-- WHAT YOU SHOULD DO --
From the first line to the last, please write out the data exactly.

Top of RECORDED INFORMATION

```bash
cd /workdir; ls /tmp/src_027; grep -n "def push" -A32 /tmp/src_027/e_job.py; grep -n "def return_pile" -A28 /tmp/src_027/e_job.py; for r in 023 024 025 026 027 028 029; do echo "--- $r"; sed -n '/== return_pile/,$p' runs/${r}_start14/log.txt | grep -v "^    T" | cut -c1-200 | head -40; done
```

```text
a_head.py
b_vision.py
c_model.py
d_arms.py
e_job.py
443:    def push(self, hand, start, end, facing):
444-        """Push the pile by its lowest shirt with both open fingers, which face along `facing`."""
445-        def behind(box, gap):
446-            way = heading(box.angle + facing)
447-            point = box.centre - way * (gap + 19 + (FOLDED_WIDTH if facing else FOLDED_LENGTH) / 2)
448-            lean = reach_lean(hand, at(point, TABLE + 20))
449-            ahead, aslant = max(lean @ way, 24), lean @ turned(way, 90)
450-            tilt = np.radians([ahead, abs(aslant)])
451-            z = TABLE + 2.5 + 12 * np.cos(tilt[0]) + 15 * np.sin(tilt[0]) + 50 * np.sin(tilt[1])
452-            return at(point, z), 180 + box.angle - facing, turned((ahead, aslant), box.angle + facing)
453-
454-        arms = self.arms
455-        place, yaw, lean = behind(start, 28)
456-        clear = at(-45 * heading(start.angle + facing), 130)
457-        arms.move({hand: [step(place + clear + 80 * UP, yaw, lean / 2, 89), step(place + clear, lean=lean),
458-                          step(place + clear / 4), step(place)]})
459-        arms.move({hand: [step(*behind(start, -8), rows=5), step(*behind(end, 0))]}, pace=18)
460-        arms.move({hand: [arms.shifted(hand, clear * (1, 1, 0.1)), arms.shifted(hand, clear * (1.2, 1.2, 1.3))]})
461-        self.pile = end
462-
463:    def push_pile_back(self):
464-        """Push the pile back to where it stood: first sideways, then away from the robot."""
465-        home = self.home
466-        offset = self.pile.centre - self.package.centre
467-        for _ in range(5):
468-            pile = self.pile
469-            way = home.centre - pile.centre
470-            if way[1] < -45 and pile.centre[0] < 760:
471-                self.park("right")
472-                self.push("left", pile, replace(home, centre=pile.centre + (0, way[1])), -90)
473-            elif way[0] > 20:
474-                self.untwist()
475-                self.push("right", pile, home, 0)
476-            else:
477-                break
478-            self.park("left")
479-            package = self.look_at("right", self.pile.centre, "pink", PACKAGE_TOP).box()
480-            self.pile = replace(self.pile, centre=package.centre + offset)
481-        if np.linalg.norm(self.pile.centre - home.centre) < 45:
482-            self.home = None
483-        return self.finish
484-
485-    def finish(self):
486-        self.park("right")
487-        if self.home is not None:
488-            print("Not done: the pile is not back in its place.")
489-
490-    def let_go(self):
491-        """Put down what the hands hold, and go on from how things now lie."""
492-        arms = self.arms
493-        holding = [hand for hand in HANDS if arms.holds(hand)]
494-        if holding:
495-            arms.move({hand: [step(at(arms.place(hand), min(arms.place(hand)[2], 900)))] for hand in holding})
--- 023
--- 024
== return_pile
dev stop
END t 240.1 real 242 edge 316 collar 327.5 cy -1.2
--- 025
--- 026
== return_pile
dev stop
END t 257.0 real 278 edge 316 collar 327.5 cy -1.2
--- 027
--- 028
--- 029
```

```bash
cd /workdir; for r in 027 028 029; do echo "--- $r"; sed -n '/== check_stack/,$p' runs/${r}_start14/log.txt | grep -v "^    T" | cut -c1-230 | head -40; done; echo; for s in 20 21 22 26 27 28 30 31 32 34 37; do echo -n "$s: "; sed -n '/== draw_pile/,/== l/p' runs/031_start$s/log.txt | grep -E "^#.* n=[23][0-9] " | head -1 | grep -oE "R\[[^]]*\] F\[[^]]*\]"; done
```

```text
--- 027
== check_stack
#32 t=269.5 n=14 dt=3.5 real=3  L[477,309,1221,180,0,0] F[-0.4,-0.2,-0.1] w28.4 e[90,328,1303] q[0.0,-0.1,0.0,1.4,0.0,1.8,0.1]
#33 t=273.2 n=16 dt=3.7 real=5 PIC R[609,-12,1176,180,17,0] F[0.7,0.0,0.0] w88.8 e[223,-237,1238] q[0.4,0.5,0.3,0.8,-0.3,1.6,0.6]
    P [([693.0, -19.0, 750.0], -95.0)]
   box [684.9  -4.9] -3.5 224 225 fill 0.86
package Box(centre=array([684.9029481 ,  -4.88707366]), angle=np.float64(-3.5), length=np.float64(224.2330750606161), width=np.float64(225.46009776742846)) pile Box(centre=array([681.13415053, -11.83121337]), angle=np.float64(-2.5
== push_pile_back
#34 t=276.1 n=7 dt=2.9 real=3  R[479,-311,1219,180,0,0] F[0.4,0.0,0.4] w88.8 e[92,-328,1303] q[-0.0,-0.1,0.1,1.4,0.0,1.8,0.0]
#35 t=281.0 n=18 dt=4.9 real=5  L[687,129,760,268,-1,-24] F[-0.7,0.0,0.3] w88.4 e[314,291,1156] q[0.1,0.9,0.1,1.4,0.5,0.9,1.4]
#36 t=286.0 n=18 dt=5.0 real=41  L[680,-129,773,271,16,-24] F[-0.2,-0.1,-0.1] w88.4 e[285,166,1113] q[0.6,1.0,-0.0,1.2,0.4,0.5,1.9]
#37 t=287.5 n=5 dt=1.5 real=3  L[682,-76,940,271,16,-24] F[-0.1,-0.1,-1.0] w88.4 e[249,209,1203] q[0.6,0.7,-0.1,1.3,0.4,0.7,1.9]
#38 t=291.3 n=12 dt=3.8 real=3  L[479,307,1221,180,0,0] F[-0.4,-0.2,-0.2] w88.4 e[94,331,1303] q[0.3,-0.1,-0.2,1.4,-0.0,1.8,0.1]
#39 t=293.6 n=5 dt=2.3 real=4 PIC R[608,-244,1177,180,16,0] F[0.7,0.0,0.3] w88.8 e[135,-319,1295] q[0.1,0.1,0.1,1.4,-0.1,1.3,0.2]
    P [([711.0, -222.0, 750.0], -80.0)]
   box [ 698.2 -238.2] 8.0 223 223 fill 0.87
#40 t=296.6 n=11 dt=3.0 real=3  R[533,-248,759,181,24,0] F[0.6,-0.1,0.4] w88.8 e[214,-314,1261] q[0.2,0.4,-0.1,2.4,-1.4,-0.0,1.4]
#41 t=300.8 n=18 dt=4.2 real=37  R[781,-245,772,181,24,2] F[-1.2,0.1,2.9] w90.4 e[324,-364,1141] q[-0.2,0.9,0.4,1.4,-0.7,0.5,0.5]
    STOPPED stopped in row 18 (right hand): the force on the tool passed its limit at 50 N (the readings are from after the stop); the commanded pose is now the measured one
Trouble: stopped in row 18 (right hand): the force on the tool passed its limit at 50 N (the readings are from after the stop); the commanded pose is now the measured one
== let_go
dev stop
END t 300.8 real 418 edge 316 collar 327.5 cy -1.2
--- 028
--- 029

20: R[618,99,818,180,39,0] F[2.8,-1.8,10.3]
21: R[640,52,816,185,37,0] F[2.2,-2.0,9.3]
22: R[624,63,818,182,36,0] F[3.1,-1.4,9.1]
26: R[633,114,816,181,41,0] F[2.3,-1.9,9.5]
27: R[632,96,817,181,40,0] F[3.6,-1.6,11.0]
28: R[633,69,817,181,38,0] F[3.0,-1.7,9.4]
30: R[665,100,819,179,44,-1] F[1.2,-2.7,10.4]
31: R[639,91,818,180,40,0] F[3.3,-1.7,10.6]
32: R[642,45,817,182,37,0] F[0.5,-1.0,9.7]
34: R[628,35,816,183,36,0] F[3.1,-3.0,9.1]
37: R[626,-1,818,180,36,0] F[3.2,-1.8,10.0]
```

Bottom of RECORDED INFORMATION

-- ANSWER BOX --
```bash
cd /workdir; ls /tmp/src_027; grep -n "def push" -A32 /tmp/src_027/e_job.py; grep -n "def return_pile" -A28 /tmp/src_027/e_job.py; for r in 023 024 025 026 027 028 029; do echo "--- $r"; sed -n '/== return_pile/,$p' runs/${r}_start14/log.txt | grep -v "^    T" | cut -c1-200 | head -40; done
```

```text
a_head.py
b_vision.py
c_model.py
d_arms.py
e_job.py
443:    def push(self, hand, start, end, facing):
444-        """Push the pile by its lowest shirt with both open fingers, which face along `facing`."""
445-        def behind(box, gap):
446-            way = heading(box.angle + facing)
447-            point = box.centre - way * (gap + 19 + (FOLDED_WIDTH if facing else FOLDED_LENGTH) / 2)
448-            lean = reach_lean(hand, at(point, TABLE + 20))
449-            ahead, aslant = max(lean @ way, 24), lean @ turned(way, 90)
450-            tilt = np.radians([ahead, abs(aslant)])
451-            z = TABLE + 2.5 + 12 * np.cos(tilt[0]) + 15 * np.sin(tilt[0]) + 50 * np.sin(tilt[1])
452-            return at(point, z), 180 + box.angle - facing, turned((ahead, aslant), box.angle + facing)
453-
454-        arms = self.arms
455-        place, yaw, lean = behind(start, 28)
456-        clear = at(-45 * heading(start.angle + facing), 130)
457-        arms.move({hand: [step(place + clear + 80 * UP, yaw, lean / 2, 89), step(place + clear, lean=lean),
458-                          step(place + clear / 4), step(place)]})
459-        arms.move({hand: [step(*behind(start, -8), rows=5), step(*behind(end, 0))]}, pace=18)
460-        arms.move({hand: [arms.shifted(hand, clear * (1, 1, 0.1)), arms.shifted(hand, clear * (1.2, 1.2, 1.3))]})
461-        self.pile = end
462-
463:    def push_pile_back(self):
464-        """Push the pile back to where it stood: first sideways, then away from the robot."""
465-        home = self.home
466-        offset = self.pile.centre - self.package.centre
467-        for _ in range(5):
468-            pile = self.pile
469-            way = home.centre - pile.centre
470-            if way[1] < -45 and pile.centre[0] < 760:
471-                self.park("right")
472-                self.push("left", pile, replace(home, centre=pile.centre + (0, way[1])), -90)
473-            elif way[0] > 20:
474-                self.untwist()
475-                self.push("right", pile, home, 0)
476-            else:
477-                break
478-            self.park("left")
479-            package = self.look_at("right", self.pile.centre, "pink", PACKAGE_TOP).box()
480-            self.pile = replace(self.pile, centre=package.centre + offset)
481-        if np.linalg.norm(self.pile.centre - home.centre) < 45:
482-            self.home = None
483-        return self.finish
484-
485-    def finish(self):
486-        self.park("right")
487-        if self.home is not None:
488-            print("Not done: the pile is not back in its place.")
489-
490-    def let_go(self):
491-        """Put down what the hands hold, and go on from how things now lie."""
492-        arms = self.arms
493-        holding = [hand for hand in HANDS if arms.holds(hand)]
494-        if holding:
495-            arms.move({hand: [step(at(arms.place(hand), min(arms.place(hand)[2], 900)))] for hand in holding})
--- 023
--- 024
== return_pile
dev stop
END t 240.1 real 242 edge 316 collar 327.5 cy -1.2
--- 025
--- 026
== return_pile
dev stop
END t 257.0 real 278 edge 316 collar 327.5 cy -1.2
--- 027
--- 028
--- 029
```

```bash
cd /workdir; for r in 027 028 029; do echo "--- $r"; sed -n '/== check_stack/,$p' runs/${r}_start14/log.txt | grep -v "^    T" | cut -c1-230 | head -40; done; echo; for s in 20 21 22 26 27 28 30 31 32 34 37; do echo -n "$s: "; sed -n '/== draw_pile/,/== l/p' runs/031_start$s/log.txt | grep -E "^#.* n=[23][0-9] " | head -1 | grep -oE "R\[[^]]*\] F\[[^]]*\]"; done
```

```text
--- 027
== check_stack
#32 t=269.5 n=14 dt=3.5 real=3  L[477,309,1221,180,0,0] F[-0.4,-0.2,-0.1] w28.4 e[90,328,1303] q[0.0,-0.1,0.0,1.4,0.0,1.8,0.1]
#33 t=273.2 n=16 dt=3.7 real=5 PIC R[609,-12,1176,180,17,0] F[0.7,0.0,0.0] w88.8 e[223,-237,1238] q[0.4,0.5,0.3,0.8,-0.3,1.6,0.6]
    P [([693.0, -19.0, 750.0], -95.0)]
   box [684.9  -4.9] -3.5 224 225 fill 0.86
package Box(centre=array([684.9029481 ,  -4.88707366]), angle=np.float64(-3.5), length=np.float64(224.2330750606161), width=np.float64(225.46009776742846)) pile Box(centre=array([681.13415053, -11.83121337]), angle=np.float64(-2.5
== push_pile_back
#34 t=276.1 n=7 dt=2.9 real=3  R[479,-311,1219,180,0,0] F[0.4,0.0,0.4] w88.8 e[92,-328,1303] q[-0.0,-0.1,0.1,1.4,0.0,1.8,0.0]
#35 t=281.0 n=18 dt=4.9 real=5  L[687,129,760,268,-1,-24] F[-0.7,0.0,0.3] w88.4 e[314,291,1156] q[0.1,0.9,0.1,1.4,0.5,0.9,1.4]
#36 t=286.0 n=18 dt=5.0 real=41  L[680,-129,773,271,16,-24] F[-0.2,-0.1,-0.1] w88.4 e[285,166,1113] q[0.6,1.0,-0.0,1.2,0.4,0.5,1.9]
#37 t=287.5 n=5 dt=1.5 real=3  L[682,-76,940,271,16,-24] F[-0.1,-0.1,-1.0] w88.4 e[249,209,1203] q[0.6,0.7,-0.1,1.3,0.4,0.7,1.9]
#38 t=291.3 n=12 dt=3.8 real=3  L[479,307,1221,180,0,0] F[-0.4,-0.2,-0.2] w88.4 e[94,331,1303] q[0.3,-0.1,-0.2,1.4,-0.0,1.8,0.1]
#39 t=293.6 n=5 dt=2.3 real=4 PIC R[608,-244,1177,180,16,0] F[0.7,0.0,0.3] w88.8 e[135,-319,1295] q[0.1,0.1,0.1,1.4,-0.1,1.3,0.2]
    P [([711.0, -222.0, 750.0], -80.0)]
   box [ 698.2 -238.2] 8.0 223 223 fill 0.87
#40 t=296.6 n=11 dt=3.0 real=3  R[533,-248,759,181,24,0] F[0.6,-0.1,0.4] w88.8 e[214,-314,1261] q[0.2,0.4,-0.1,2.4,-1.4,-0.0,1.4]
#41 t=300.8 n=18 dt=4.2 real=37  R[781,-245,772,181,24,2] F[-1.2,0.1,2.9] w90.4 e[324,-364,1141] q[-0.2,0.9,0.4,1.4,-0.7,0.5,0.5]
    STOPPED stopped in row 18 (right hand): the force on the tool passed its limit at 50 N (the readings are from after the stop); the commanded pose is now the measured one
Trouble: stopped in row 18 (right hand): the force on the tool passed its limit at 50 N (the readings are from after the stop); the commanded pose is now the measured one
== let_go
dev stop
END t 300.8 real 418 edge 316 collar 327.5 cy -1.2
--- 028
--- 029

20: R[618,99,818,180,39,0] F[2.8,-1.8,10.3]
21: R[640,52,816,185,37,0] F[2.2,-2.0,9.3]
22: R[624,63,818,182,36,0] F[3.1,-1.4,9.1]
26: R[633,114,816,181,41,0] F[2.3,-1.9,9.5]
27: R[632,96,817,181,40,0] F[3.6,-1.6,11.0]
28: R[633,69,817,181,38,0] F[3.0,-1.7,9.4]
30: R[665,100,819,179,44,-1] F[1.2,-2.7,10.4]
31: R[639,91,818,180,40,0] F[3.3,-1.7,10.6]
32: R[642,45,817,182,37,0] F[0.5,-1.0,9.7]
34: R[628,35,816,183,36,0] F[3.1,-3.0,9.1]
37: R[626,-1,818,180,36,0] F[3.2,-1.8,10.0]
```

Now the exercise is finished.